Сейчас это грязная и некрасивая асфальтовая лента. Три узкие полосы движения на уровне улицы, окаймленные уродливыми от выхлопных газов кленами и разношерстными по стилю домами. Психотические сооружения эстакад возникают без предупреждения. Бетонные пешеходные мосты, побуревшие от времени, — претензии Лос-Анджелеса на собственную патину — бросают жутковатые тени на асфальтовое покрытие. Каждый раз, выезжая на это шоссе, я думаю о Натаниеле Уэсте и Джеймсе Кейне — фигурах из истории Южной Калифорнии, которых, вероятно, никогда в действительности не существовало, но которых представляешь себе с каким-то мрачным удовольствием.
Я также думаю о Лас-Лабрадорас и о том, что места вроде аристократических частей Пасадены, Сьерра-Мадре и Сан-Лабрадора могли бы с таким же успехом находиться на луне — такова степень их общения и обмена с огромным человеческим муравейником, расположенным на другом конце шоссе.
Лас-Лабрадорас.
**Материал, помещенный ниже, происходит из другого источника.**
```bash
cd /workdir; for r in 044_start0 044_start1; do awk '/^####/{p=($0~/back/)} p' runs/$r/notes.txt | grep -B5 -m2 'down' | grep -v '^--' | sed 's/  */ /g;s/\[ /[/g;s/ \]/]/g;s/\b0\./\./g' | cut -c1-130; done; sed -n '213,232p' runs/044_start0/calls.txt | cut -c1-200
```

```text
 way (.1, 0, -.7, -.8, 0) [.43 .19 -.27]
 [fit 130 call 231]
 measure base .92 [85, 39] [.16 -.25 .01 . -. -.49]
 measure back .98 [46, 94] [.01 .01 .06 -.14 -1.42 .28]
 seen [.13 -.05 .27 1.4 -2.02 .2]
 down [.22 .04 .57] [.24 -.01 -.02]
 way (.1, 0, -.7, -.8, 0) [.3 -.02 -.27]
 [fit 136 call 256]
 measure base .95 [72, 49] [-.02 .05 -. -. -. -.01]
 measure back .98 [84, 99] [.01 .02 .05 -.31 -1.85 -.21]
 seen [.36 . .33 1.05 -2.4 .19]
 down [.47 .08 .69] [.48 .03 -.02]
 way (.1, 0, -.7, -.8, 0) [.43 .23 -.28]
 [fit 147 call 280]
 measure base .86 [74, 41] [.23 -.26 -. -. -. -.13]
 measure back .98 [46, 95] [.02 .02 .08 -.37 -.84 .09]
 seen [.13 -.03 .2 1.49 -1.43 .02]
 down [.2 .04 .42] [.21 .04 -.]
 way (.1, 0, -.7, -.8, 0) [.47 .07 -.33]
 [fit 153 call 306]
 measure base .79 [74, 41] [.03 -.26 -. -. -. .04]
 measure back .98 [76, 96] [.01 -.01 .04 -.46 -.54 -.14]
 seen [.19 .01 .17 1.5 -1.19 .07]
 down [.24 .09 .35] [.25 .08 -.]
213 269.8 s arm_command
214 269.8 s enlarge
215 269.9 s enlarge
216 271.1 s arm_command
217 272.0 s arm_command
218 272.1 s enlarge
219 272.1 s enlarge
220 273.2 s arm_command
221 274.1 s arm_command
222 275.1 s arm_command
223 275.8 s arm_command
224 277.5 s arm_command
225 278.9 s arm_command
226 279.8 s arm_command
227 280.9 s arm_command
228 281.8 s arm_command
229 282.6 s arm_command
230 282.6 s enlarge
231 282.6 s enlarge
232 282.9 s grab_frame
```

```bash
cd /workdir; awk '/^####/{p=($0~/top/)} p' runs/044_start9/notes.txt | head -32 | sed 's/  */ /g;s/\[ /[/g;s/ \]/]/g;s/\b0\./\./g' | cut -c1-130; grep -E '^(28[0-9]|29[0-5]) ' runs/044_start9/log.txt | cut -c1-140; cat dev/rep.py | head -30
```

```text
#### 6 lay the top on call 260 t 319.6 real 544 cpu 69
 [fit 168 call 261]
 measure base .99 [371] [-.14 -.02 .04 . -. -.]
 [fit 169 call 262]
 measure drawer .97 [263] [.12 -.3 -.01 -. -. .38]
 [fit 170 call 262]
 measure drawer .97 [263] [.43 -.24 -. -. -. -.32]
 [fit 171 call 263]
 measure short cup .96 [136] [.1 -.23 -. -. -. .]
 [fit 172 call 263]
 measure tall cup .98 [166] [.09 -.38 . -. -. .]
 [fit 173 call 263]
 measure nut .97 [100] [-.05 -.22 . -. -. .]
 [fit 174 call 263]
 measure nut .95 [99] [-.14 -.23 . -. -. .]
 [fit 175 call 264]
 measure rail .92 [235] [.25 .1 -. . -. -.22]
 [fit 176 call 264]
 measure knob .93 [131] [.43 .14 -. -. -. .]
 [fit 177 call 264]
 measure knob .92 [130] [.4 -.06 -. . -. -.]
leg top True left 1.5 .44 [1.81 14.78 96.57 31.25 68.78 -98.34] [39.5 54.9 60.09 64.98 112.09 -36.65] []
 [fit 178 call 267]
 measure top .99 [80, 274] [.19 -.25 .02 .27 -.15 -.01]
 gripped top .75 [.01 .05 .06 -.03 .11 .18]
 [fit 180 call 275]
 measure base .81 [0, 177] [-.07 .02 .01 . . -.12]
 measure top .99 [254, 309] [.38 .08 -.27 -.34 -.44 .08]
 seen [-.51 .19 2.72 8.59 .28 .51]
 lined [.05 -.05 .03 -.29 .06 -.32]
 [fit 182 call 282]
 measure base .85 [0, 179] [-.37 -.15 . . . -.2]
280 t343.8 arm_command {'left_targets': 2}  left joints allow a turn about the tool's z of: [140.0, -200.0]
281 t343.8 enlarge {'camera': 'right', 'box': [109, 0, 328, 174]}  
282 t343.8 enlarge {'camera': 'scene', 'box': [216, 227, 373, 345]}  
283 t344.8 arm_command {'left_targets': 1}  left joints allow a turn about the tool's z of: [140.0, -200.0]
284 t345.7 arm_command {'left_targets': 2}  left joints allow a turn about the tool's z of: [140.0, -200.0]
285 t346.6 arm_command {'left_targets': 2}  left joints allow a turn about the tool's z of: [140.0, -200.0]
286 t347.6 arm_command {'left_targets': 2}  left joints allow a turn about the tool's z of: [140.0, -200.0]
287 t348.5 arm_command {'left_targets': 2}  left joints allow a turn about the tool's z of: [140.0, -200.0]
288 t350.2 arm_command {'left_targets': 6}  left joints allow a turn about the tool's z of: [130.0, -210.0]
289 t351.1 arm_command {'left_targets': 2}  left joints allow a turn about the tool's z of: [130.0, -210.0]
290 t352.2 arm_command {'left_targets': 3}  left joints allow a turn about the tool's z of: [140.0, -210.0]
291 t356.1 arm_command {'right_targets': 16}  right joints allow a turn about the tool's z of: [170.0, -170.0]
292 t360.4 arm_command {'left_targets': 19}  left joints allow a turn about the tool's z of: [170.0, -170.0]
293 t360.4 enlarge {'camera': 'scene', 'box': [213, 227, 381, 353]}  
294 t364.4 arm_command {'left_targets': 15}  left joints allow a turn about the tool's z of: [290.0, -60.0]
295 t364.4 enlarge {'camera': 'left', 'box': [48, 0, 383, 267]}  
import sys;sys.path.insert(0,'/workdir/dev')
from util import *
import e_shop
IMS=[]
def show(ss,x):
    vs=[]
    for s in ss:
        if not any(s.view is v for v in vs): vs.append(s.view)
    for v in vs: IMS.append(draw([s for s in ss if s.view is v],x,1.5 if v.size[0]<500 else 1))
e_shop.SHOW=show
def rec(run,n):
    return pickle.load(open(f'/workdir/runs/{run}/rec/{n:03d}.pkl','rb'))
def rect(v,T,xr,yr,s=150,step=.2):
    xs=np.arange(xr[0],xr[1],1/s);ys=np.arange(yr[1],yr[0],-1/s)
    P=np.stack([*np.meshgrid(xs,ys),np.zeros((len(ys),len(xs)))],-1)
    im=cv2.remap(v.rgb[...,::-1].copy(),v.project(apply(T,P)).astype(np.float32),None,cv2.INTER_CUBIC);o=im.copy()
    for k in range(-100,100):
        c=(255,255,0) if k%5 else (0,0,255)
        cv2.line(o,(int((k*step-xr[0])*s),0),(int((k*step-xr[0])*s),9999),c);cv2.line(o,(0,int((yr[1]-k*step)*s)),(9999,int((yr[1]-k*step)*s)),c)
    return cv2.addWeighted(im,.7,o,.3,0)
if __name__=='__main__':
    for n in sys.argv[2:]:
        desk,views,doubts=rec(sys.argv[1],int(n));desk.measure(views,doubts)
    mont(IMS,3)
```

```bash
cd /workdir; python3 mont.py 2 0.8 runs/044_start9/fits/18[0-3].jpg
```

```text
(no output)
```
Сельские Девушки.
Встреча с ними произошла у меня за много лет до того, как я познакомился с Мелиссой. В ретроспективе схожесть между прошлым опытом и нынешним показалась очевидной. Почему же я раньше не сообразил?
Это были женщины, называвшие себя девушками. Две дюжины женщин, которые в студенческие годы принадлежали к женским университетским общинам, потом весьма удачно повыходили замуж, смолоду вписавшись в «поместную» жизнь, отправили по парочке детей учиться и стали искать, чем бы заполнить время. Видя прибежище в общении, они сошлись вместе и образовали добровольное объединение — эксклюзивный клуб, как бы возродив дни студенческого землячества. Их штаб-квартира расположилась в одном из бунгало отеля «Кэткарт» — это «гнездышко», которое стоило 200 долларов в день, досталось им бесплатно, включая обслуживание, так как одному из их мужей принадлежал немалый кус этой гостиницы, а другой был владельцем банка, державшего закладную. После того как был разработан регламент и избраны должностные лица, женщины стали присматривать себе какой-нибудь смысл существования, raison d'etre. Очень привлекательной казалась работа в больнице, поэтому бóльшую часть своих усилий на первоначальной стадии они посвятили переделке и функционированию магазина подарков при больнице Кэткарта.
Потом у сына одной из этих дам оказалась редкая мучительная болезнь, и он был помещен в Западную педиатрическую клинику — единственное место в Лос-Анджелесе, где лечили это заболевание. Ребенок выжил, но болезнь перешла в хроническую форму. Мать ушла из клуба, чтобы уделять больше времени сыну. Лас-Лабрадорас решили предложить свои добрые услуги Западной педиатрической.
В то время я работал в ее штате третий год, вел программу психосоциальной реабилитации для тяжелобольных детей и их родителей. Главный врач вызвал меня к себе в офис и предложил найти нишу для «этих девушек», говоря о проблемах финансирования гуманитарных наук и подчеркивая необходимость «контактировать с позитивными силами внутри общества».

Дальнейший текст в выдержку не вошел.